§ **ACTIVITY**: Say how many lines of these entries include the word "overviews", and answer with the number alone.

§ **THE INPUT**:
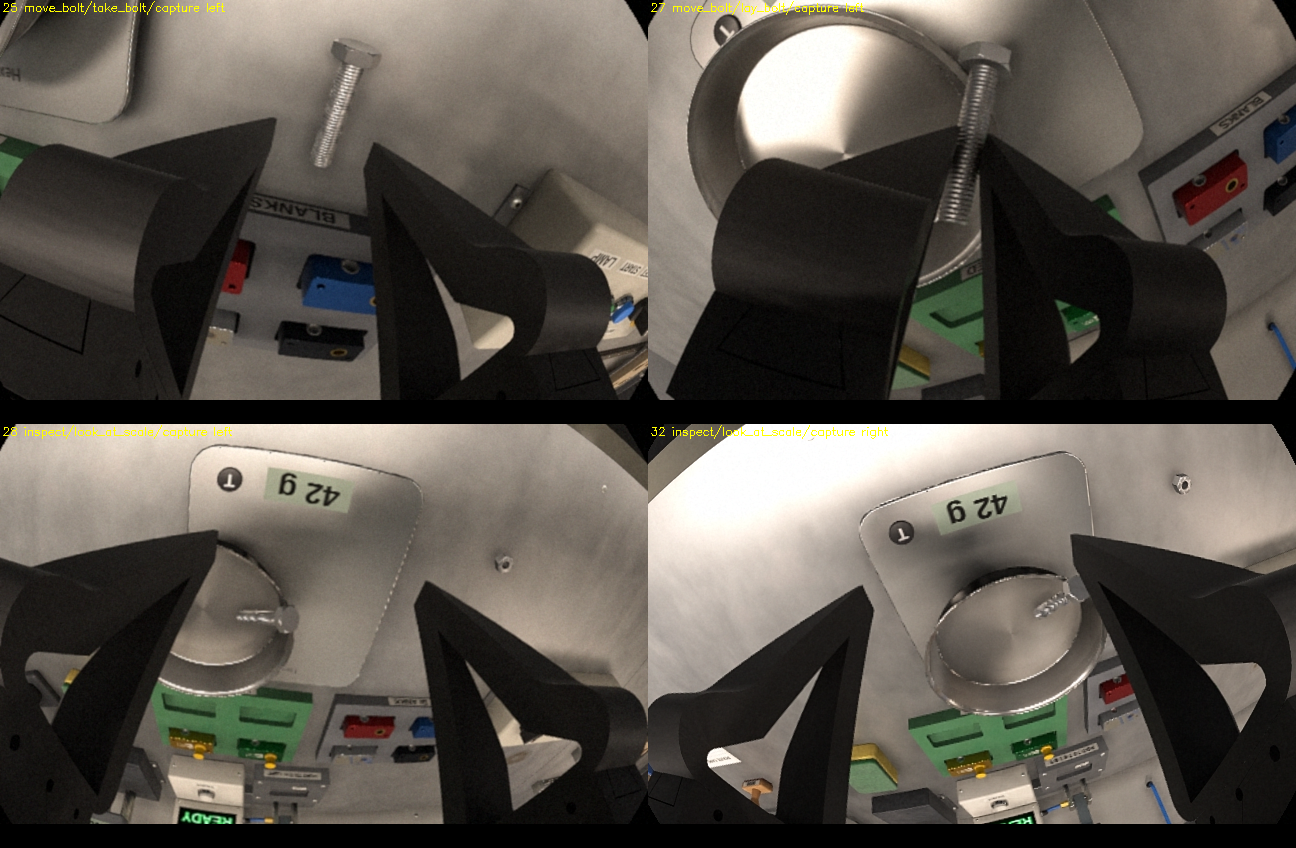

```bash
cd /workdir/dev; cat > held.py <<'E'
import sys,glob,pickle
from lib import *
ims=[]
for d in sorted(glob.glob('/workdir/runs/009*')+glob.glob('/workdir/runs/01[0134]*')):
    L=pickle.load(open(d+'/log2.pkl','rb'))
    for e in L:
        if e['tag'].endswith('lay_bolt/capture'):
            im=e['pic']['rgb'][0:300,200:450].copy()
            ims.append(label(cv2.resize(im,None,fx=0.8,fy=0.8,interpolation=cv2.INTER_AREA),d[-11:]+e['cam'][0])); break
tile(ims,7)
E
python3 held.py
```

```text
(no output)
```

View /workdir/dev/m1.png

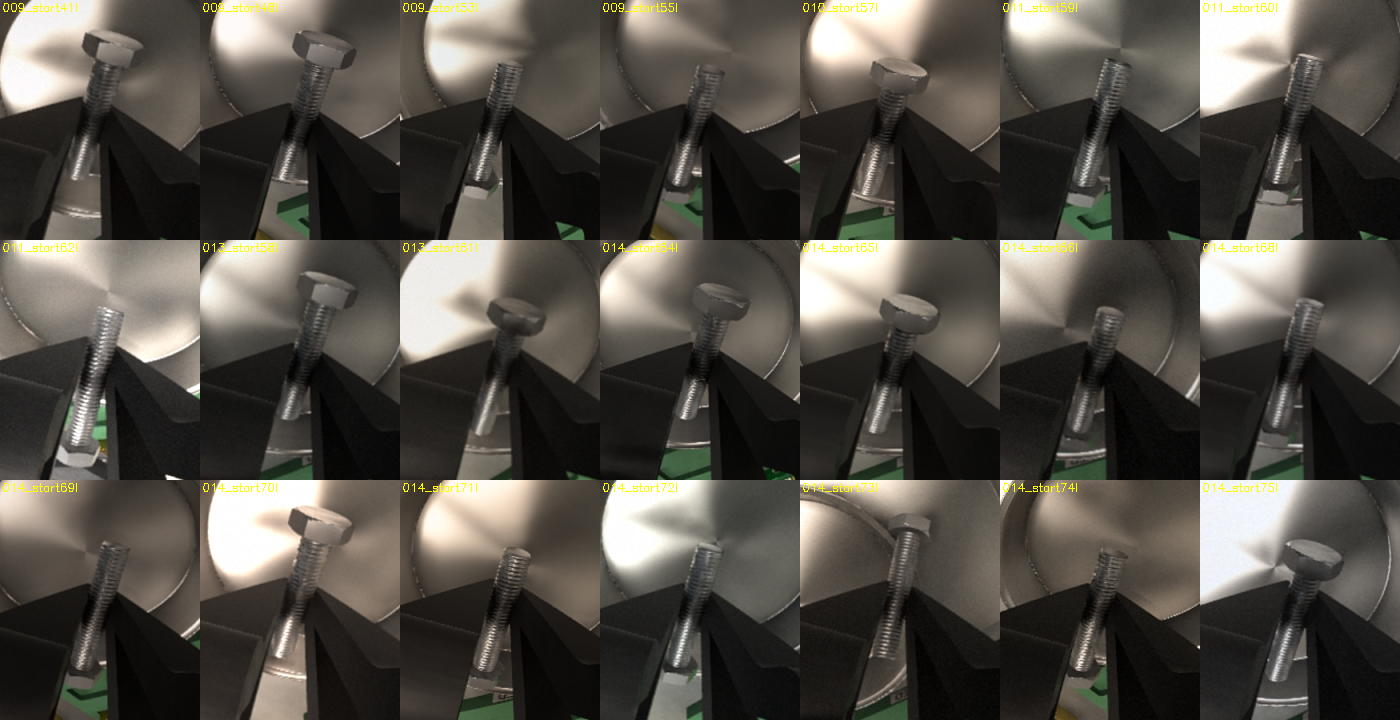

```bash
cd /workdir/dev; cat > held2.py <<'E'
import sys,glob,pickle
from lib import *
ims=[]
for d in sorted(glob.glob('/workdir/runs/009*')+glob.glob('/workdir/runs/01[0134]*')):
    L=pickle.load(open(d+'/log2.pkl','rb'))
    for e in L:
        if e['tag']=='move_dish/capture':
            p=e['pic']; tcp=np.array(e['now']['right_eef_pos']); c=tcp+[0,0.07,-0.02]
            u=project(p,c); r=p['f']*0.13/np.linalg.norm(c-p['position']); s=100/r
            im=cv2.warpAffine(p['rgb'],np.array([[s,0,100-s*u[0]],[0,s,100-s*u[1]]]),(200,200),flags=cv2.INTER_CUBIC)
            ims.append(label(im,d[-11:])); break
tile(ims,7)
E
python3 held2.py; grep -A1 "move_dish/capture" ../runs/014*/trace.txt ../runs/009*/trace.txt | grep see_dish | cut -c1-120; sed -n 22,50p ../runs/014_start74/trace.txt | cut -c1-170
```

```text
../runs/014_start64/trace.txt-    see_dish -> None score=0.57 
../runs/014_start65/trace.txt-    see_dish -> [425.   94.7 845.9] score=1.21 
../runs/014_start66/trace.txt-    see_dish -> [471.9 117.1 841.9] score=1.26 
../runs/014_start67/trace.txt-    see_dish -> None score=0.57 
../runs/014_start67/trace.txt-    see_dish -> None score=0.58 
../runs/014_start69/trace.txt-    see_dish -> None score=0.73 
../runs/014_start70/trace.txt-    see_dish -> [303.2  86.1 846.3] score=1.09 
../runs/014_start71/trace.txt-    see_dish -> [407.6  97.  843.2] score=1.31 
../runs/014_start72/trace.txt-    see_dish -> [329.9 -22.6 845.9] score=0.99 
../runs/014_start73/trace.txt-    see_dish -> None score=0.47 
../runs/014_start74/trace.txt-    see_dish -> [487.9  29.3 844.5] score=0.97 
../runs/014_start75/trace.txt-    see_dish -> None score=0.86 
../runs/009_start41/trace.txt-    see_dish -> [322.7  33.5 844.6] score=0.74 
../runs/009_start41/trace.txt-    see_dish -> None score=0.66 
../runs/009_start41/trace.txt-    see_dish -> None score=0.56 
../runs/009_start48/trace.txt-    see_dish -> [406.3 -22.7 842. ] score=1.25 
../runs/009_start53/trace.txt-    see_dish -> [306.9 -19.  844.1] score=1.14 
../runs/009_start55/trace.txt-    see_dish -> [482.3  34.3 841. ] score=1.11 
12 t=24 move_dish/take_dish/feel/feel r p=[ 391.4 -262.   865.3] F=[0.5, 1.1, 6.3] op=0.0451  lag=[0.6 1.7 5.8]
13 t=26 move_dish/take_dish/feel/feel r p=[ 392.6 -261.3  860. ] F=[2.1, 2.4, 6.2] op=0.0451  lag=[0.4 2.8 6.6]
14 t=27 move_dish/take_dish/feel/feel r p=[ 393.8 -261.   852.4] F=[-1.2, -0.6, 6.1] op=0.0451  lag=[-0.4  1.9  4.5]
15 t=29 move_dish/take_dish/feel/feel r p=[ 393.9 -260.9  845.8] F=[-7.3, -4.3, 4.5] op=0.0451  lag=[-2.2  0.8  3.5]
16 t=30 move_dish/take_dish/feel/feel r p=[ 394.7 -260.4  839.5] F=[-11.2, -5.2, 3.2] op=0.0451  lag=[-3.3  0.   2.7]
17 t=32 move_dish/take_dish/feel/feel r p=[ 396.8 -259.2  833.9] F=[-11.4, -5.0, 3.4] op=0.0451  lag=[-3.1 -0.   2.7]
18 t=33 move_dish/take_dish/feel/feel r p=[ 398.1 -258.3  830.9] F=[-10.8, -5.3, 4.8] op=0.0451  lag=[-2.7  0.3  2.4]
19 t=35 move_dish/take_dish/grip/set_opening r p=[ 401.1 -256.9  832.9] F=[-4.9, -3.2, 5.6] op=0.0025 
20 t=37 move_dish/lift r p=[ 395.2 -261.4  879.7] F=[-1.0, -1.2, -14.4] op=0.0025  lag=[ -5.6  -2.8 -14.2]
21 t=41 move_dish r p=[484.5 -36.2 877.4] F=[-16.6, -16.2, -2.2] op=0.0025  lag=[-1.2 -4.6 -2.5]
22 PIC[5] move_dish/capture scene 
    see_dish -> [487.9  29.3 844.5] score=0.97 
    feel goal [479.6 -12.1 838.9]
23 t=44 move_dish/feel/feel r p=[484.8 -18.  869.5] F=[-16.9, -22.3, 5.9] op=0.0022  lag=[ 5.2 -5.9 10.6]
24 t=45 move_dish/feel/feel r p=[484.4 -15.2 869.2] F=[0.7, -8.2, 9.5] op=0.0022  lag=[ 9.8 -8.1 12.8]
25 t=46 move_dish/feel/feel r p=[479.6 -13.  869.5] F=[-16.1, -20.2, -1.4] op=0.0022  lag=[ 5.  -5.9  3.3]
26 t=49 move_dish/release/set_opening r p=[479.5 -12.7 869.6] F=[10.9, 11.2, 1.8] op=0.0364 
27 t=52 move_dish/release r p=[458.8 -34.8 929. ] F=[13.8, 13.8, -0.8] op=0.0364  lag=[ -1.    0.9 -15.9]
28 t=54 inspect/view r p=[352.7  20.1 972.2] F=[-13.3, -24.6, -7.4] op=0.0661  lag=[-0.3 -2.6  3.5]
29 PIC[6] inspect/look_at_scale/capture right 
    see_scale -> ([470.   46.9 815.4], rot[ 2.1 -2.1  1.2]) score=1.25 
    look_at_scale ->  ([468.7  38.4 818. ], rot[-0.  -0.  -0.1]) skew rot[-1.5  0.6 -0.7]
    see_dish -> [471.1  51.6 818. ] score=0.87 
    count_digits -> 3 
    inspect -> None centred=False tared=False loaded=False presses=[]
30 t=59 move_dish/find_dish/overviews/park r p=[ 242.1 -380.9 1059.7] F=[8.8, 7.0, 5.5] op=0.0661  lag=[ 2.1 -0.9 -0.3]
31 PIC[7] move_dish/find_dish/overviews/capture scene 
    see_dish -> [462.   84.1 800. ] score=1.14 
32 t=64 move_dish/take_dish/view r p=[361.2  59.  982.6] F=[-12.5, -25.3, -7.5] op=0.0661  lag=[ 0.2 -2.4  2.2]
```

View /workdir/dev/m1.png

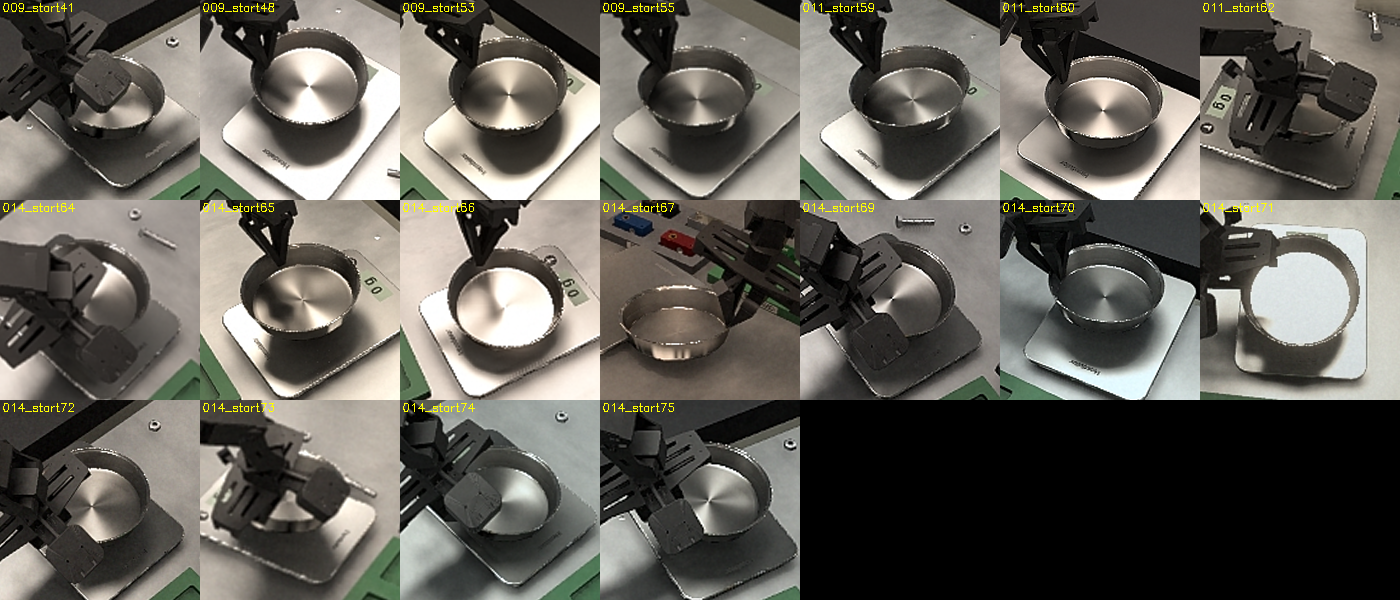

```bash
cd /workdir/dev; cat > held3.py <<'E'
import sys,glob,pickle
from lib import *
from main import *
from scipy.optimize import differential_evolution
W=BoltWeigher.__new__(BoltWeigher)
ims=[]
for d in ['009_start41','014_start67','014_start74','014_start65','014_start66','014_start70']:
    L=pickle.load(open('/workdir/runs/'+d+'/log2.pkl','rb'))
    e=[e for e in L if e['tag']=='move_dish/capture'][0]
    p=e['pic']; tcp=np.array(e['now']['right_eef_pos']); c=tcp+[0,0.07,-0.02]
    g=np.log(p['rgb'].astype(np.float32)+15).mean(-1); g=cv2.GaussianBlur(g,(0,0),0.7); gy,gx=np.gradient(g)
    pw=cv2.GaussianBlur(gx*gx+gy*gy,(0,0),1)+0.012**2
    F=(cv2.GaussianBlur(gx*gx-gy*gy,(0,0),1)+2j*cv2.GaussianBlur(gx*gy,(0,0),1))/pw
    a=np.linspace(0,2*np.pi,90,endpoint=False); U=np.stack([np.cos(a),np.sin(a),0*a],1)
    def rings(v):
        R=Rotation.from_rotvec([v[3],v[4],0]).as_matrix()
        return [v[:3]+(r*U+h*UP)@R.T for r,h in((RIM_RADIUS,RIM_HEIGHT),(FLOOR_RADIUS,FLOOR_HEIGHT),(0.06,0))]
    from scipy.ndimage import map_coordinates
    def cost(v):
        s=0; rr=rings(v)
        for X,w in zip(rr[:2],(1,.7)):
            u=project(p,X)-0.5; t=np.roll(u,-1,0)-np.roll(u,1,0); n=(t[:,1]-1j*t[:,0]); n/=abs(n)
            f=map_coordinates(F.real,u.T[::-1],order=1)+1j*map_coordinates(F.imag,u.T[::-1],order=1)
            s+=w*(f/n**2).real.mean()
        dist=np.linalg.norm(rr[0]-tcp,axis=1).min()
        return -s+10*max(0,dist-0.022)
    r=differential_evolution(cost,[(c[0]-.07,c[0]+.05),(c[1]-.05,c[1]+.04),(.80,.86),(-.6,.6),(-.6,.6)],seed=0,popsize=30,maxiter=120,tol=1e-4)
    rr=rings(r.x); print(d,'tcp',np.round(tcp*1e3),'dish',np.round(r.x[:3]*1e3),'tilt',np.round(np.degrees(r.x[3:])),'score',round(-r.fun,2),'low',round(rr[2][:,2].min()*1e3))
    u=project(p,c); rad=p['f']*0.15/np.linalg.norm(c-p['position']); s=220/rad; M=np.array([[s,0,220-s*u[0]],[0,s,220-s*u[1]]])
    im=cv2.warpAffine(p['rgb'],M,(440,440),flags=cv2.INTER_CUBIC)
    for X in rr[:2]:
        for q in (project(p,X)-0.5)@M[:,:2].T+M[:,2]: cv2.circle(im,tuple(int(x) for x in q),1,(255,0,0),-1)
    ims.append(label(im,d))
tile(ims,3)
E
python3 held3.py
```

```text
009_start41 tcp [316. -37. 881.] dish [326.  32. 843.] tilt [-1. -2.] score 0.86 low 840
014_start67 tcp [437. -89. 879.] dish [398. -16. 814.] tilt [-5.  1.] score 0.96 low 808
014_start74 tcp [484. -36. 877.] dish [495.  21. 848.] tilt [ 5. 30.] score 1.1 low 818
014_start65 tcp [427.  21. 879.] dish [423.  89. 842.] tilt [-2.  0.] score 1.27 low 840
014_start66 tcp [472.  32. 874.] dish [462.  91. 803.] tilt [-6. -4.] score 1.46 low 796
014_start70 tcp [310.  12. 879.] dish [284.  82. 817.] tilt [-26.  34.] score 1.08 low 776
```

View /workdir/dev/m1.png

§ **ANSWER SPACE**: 2